RANGOON —Rangoon’s municipal committee is facing hurdles in managing the relocation of downtown street vendors to newly designated areas after several individuals complained they were not provided sufficient space to sell their goods.
According to the committee, officially known as Yangon City Development Committee (YCDC), registered street vendors number over 6,000 across the city’s four townships in the downtown grid—Lanmadaw, Latha, Pabedan and Kyauktada—with more than 1,000 such individuals operating stalls in each township.
The relocation of street vendors was carried out to regulate unmanageable traffic congestion on eleven major downtown streets: Anawrahta, Bogyoke, Mahabandoola, Pansodan, Merchant, Shwedagon Pagoda, Sule Pagoda, Latha, Lanmadaw, Phone Gyi and Strand roads. Selling goods along these 11 major roads has been prohibited from Dec. 1 onward.
The committee has relocated 1,600 street vendors to the newly designated Strand Road night market and ordered thousands more street vendors to occupy only downtown streets outside of the targeted 11 major roads.
U Aung Aung, who sells fruit on the corner of Mahabandoola Road and 16th Street, said that local residents have told him he is not permitted to occupy the areas in front of their homes, but he was not provided any place within the new night market.
He also added that he possesses no YCDC-issued registration card and estimated that as many as 300 other street vendors in the area are facing similar difficulties.
“It’s not fair that no street vendor is allowed to occupy these [major] roads while there is no [other] proper place provided for us yet,” U Aung Aung said.

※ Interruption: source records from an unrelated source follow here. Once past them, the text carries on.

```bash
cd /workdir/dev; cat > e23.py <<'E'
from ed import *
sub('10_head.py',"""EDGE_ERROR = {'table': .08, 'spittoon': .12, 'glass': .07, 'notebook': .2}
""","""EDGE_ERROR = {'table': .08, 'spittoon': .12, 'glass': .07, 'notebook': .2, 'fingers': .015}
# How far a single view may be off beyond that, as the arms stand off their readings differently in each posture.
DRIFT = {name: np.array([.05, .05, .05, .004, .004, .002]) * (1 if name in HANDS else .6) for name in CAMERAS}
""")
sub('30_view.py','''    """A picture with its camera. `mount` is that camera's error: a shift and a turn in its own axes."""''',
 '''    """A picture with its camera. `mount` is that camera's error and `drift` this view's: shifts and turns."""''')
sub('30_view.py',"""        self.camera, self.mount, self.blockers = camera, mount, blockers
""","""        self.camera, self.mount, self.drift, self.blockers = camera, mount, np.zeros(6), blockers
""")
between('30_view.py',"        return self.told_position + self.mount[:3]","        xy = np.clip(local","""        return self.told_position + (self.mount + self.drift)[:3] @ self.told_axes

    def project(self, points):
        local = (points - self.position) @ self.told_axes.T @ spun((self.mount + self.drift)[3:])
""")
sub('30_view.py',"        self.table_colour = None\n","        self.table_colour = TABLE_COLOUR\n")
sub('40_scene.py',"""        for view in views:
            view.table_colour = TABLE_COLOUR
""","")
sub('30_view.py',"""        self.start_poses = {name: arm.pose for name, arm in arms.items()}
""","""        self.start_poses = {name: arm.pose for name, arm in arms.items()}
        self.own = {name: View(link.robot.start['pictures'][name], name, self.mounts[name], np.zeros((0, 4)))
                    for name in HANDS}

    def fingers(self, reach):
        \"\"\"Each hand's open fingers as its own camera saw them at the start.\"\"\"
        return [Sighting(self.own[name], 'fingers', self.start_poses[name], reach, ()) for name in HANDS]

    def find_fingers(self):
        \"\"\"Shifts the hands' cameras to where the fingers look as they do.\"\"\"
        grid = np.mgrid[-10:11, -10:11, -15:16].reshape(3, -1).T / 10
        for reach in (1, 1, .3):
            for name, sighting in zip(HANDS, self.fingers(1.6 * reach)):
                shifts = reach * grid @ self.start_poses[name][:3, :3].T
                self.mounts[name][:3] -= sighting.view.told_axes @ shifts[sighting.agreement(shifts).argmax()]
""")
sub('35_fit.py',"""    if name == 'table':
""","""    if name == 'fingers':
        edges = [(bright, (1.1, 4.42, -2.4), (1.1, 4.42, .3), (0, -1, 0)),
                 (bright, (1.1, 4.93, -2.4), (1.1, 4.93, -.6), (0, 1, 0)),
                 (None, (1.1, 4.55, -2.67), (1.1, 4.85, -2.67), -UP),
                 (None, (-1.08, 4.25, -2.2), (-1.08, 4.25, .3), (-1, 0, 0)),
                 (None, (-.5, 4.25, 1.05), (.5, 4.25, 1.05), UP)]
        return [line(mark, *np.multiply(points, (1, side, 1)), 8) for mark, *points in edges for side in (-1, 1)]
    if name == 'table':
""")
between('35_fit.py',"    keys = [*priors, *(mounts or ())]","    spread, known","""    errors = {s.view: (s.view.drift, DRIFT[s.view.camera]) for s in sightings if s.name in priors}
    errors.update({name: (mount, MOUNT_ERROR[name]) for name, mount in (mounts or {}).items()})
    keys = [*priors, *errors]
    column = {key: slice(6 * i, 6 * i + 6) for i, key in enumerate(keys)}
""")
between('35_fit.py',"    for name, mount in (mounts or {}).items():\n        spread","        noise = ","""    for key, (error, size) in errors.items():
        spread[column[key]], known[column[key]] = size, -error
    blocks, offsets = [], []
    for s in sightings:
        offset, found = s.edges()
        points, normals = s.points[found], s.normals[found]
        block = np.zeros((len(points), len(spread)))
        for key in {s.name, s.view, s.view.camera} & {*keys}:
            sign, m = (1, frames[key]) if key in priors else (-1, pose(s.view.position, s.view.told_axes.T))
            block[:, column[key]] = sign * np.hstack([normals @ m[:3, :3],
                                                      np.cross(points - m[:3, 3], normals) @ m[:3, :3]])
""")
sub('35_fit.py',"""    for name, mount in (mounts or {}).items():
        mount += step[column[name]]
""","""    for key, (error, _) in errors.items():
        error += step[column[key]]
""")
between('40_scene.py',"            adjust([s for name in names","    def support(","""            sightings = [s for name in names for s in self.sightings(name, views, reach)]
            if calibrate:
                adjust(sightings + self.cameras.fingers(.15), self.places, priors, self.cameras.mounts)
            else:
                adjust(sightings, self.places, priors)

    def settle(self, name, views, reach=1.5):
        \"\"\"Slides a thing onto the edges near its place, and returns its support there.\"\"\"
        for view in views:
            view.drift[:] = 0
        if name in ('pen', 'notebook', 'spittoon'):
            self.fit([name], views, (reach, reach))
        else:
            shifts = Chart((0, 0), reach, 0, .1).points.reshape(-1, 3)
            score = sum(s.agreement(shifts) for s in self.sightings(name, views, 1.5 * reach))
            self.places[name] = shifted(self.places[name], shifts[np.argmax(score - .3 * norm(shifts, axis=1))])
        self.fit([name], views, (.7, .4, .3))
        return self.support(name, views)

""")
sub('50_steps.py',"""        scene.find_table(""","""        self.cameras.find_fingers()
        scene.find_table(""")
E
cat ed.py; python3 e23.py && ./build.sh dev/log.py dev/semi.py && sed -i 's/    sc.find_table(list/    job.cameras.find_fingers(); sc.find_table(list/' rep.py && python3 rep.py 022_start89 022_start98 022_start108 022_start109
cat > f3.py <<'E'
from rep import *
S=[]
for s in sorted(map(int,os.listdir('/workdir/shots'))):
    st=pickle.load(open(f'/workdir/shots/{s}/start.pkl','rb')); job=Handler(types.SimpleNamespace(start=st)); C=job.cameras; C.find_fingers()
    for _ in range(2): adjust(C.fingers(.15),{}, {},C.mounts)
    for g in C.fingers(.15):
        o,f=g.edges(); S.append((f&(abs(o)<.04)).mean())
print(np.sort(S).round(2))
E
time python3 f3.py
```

They are not demanding that the YCDC provide places for them immediately, he explained, but said the authorities should allow them to continue selling in their regular locations within a designated time frame until they are provided a new area in which to operate.
U Nyi Nyi Oo, deputy head of the YCDC’s administrative department, told The Irrawaddy that the committee is assessing the situation of newly designated night market spots and would consider allocating spaces to more street vendors who have not yet been provided new locations in which to operate their businesses.
“We would reclaim permitted spots from vendors who occupy places [at the night market] but who are not selling goods ‘regularly,’ so that we could relocate more vendors in their spots,” he said.
U Nyi Nyi Oo encouraged street vendors who don’t want to move to the night market to negotiate with residents in the downtown grid to permit them to sell goods on the streets.
“We can’t grant that all street vendors will be provided places at the night market,” he added, saying that the municipal body is trying to implement similar markets in other townships if the first project succeeds.
YCDC officials were seen inspecting major downtown roads on Thursday in order to warn street vendors not to occupy the major streets. Observers noted that the roads were visibly less crowded than in previous weeks.